Hare believes organizations in 2020 will seek to leverage real-time data to drive better decisions. Here, decision intelligence has emerged as a practical discipline that includes innovations such as continuous intelligence, decision automation, and event stream processing.
“This is really sort of the last mile or the last foot,” Hare says. “It’s about looking at decisions, how they’re being made, and what decisions could be automated. I’m thinking in terms of guided recommendations: information that will be given to a human to help them make a better decision.”
Continuous intelligence integrates real-time analytics with business operations to prescribe actions in response to business events based on blend of current and historical data. To succeed, continuous intelligence leverages augmented analytics, event stream processing, optimization, business rule management, and machine learning. Gartner predicts it will take five to 10 years for continuous intelligence to mature but that it will be transformational when it does.
For CIOs looking to invest on a shorter-term horizon, event stream processing is closer to maturity — two to five years out, according to Gartner — but will also be transformative. Organizations seeking to leverage IoT need to get a handle on this innovation soon. Gartner believes event stream processing will eventually be adopted by multiple departments in every large company, supporting operations through real-time dashboards and alerts and anomaly detection. Additionally, it will help organizations save their people from data overload by presenting only the most pertinent information.
Operationalizing data and scaling data use
Organizations will continue to focus their efforts on operationalizing their data and scaling data use. A big part of that will be contextualizing insights for the various constituents within the organization.
“People on the front lines need the analytics much more contextualized for their particular needs,” Hare says. “Someone that’s in sales or marketing or support needs a different set of analytics.
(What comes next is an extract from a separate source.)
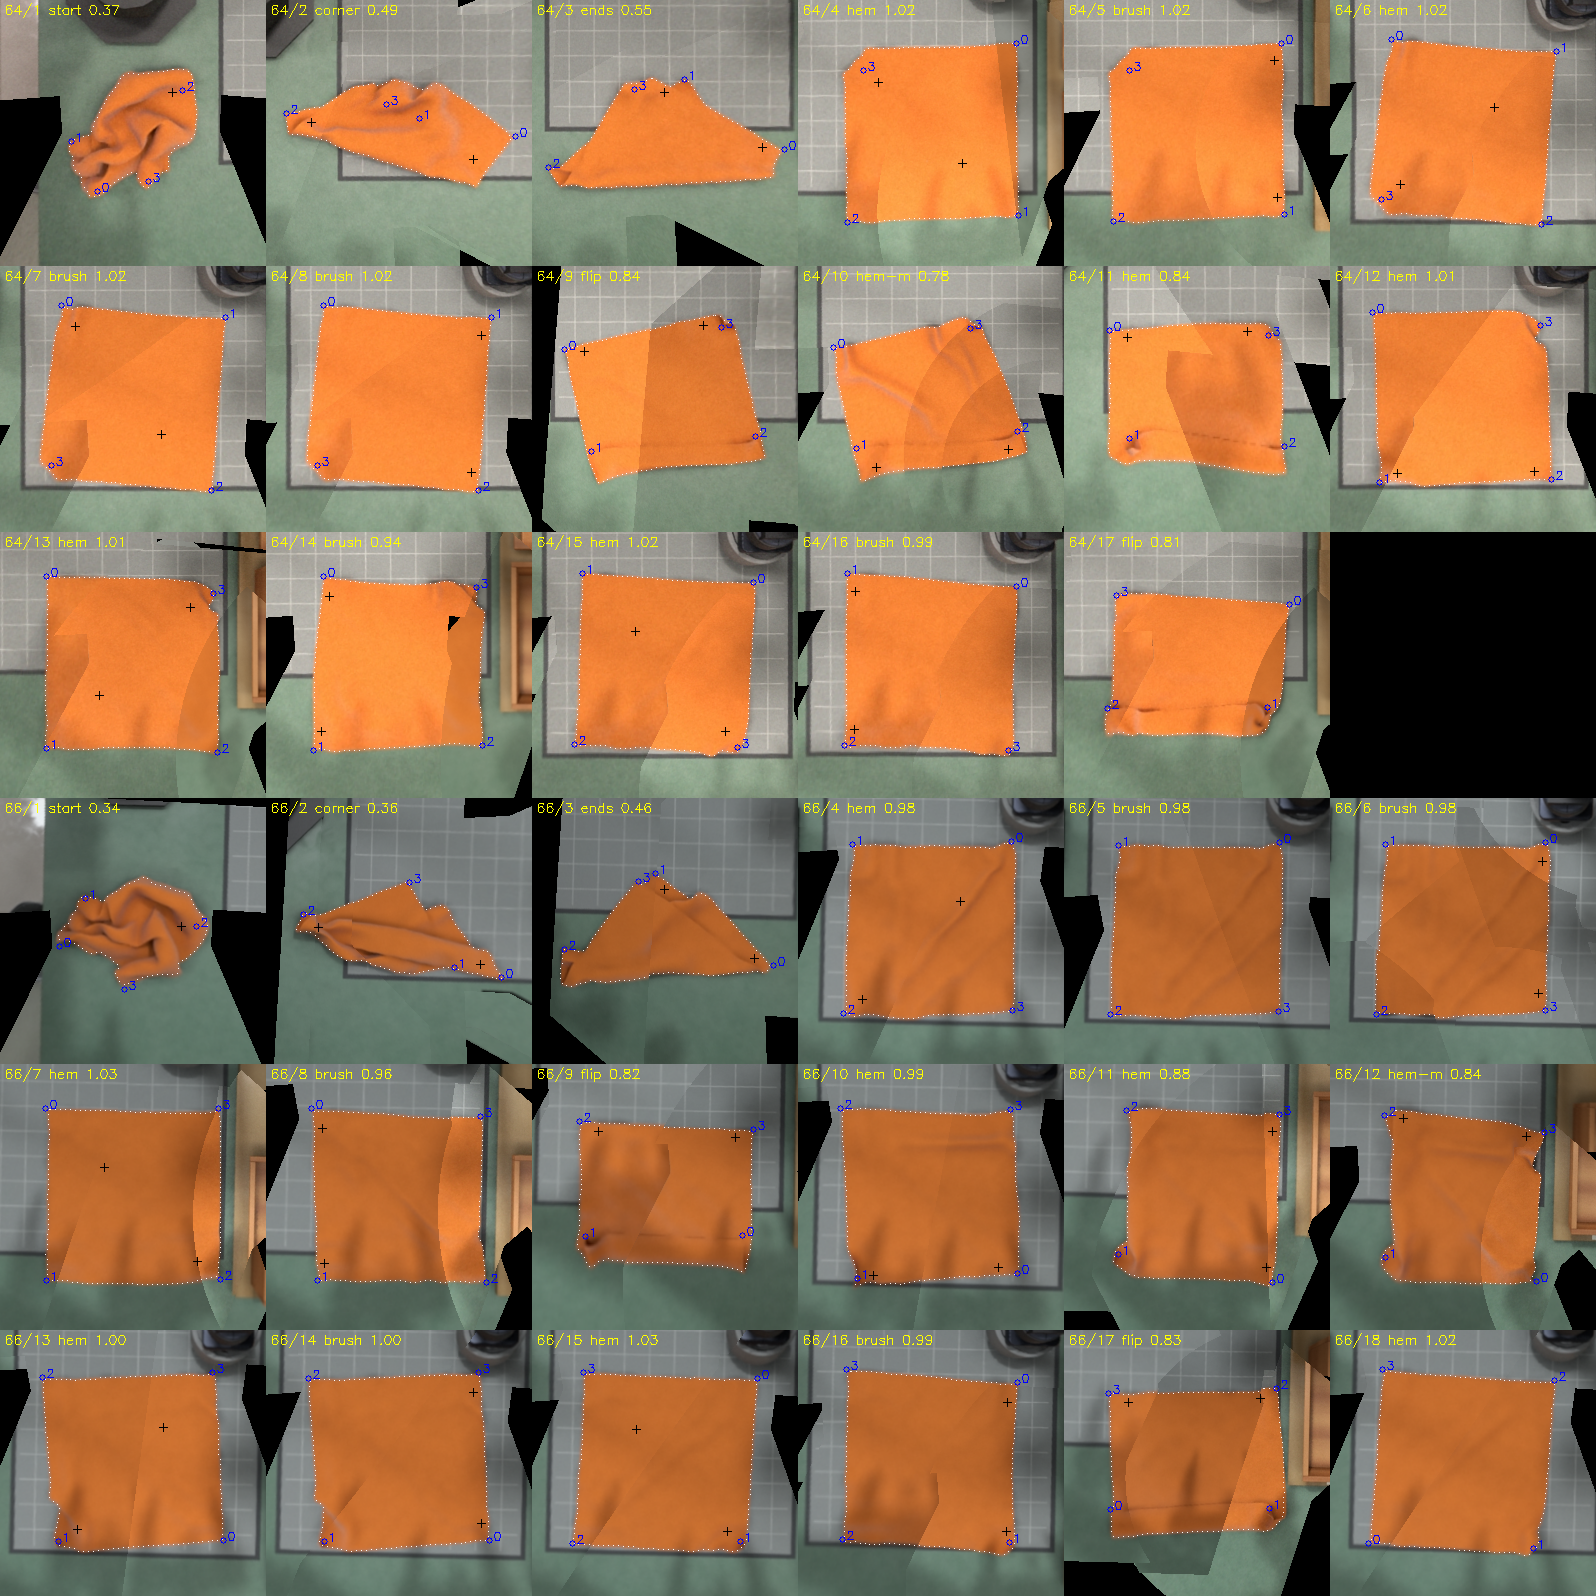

In some cases, it’s just about how the analytics is communicated. They need just the right information at the point in time to help them make a particular decision in their jobs.”
As data becomes more ubiquitous inside the organization, part of operationalizing and scaling will be helping individuals avoid data overload by dealing only with the data they need.
Hare says organizations will need to develop a bimodal approach. Mode one analytics are how you run your business, while mode two analytics is about the ability to experiment, uncover hidden insights, and then incorporate those insights into your production analytics. In the past, even organizations that made use of both modes tended to keep them discrete.
“What we’re going to see going forward is a much more blended approach between the two modes,” Hare says. “And you’ll see this sort of continuous process between more quickly discovering new insights and being able to use that in production within the business.”